In the wake of a March report from the Centers for Disease Control and Prevention (CDC) that drug overdose deaths climbed to a record 106,000 for the 12 months ending November 2021 (last November the agency reported 100,000 overdose deaths for the 12 months ending April 2021), the White House Office of National Drug Control Policy published a National Drug Control Strategy today.

On the positive side is ONDCP’s new appreciation for the benefits of harm reduction for reducing the risk of death and disease from using drugs obtained in the dangerous black market. The strategy includes a renewed emphasis on making the opioid overdose antidote naloxone more widely available. Unfortunately, the White House stops short of ordering the Food and Drug Administration to reclassify naloxone from prescription‐​only to over‐​the‐​counter, as I have written about here and here. As my colleague David Hyman and I spelled out in a Capitol Hill Briefing in October 2019, it is well within the power of either Congress or the Executive to make this happen.

The National Drug Control Strategy also calls for expanding evidence‐​based harm reduction strategies such as syringe services programs, and distributing drug testing devices such as fentanyl test strips.

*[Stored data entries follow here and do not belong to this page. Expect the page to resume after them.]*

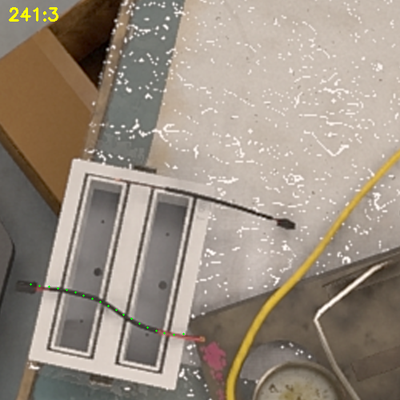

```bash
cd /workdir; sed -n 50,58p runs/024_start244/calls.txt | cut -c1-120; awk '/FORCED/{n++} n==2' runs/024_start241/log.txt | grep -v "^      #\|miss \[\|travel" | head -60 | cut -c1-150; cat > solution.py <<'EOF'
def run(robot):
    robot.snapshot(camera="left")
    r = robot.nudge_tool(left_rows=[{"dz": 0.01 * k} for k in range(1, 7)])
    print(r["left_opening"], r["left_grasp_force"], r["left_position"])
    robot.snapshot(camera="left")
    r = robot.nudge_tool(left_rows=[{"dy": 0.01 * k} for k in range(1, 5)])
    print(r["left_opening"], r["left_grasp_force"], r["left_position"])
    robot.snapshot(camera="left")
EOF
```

Unfortunately, state‐​level drug paraphernalia laws are the big obstacle to the creation of syringe services programs and the distribution of testing devices. Many states still have laws that prohibit or severely curtail such programs despite the fact they are not federally illegal. Therefore, state lawmakers should repeal drug paraphernalia laws to clear the way for these proven harm reduction strategies.

The National Drug Control Strategy call for expanding Medication Assisted Treatment programs that use methadone or buprenorphine to treat addiction. But federal regulations stand in the way.

Congress can repeal the so‐​called “X‑waiver” that doctors must obtain in order to prescribe buprenorphine, and it can pass legislation permitting primary care providers to prescribe methadone on an ambulatory basis to treat addiction (as is done in the U.K., Canada, and Australia since the 1970s). I discussed these reforms in detail in a Statement for the Record I submitted to the Subcommittee on Health of the House Energy and Commerce Committee last April. Alas, the new drug control strategy makes no call for such reforms.

Another action that the federal government can take, but was not mentioned in the White House report, is for Congress to repeal the so‐​called “Crack House Statute,” so that local communities can establish Safe Consumption Sites—a time‐​tested means of reducing overdose deaths, in use throughout the developed world (there are 38 such sites in Canada alone), but federally prohibited in this country.

On a negative note, the remainder of the new report calls for doubling down on interdiction, border control, and other law enforcement measures aimed at curtailing the supply of illicit drugs—as if repeating the same failed strategies of the past half century, only with more gusto, will somehow work.

Oregon voters recently decided to try a new approach, and decriminalized all drugs within its borders while redirecting drug war resources to harm reduction strategies. Lawmakers in other states are watching Oregon closely and considering similar approaches.

While the new National Drug Control Strategy is an improvement over previous strategy, it would have been groundbreaking and visionary if the report had encouraged states to establish decriminalization pilot programs and allow the 50 “laboratories of democracy” to find ways toward a more realistic and humane drug policy.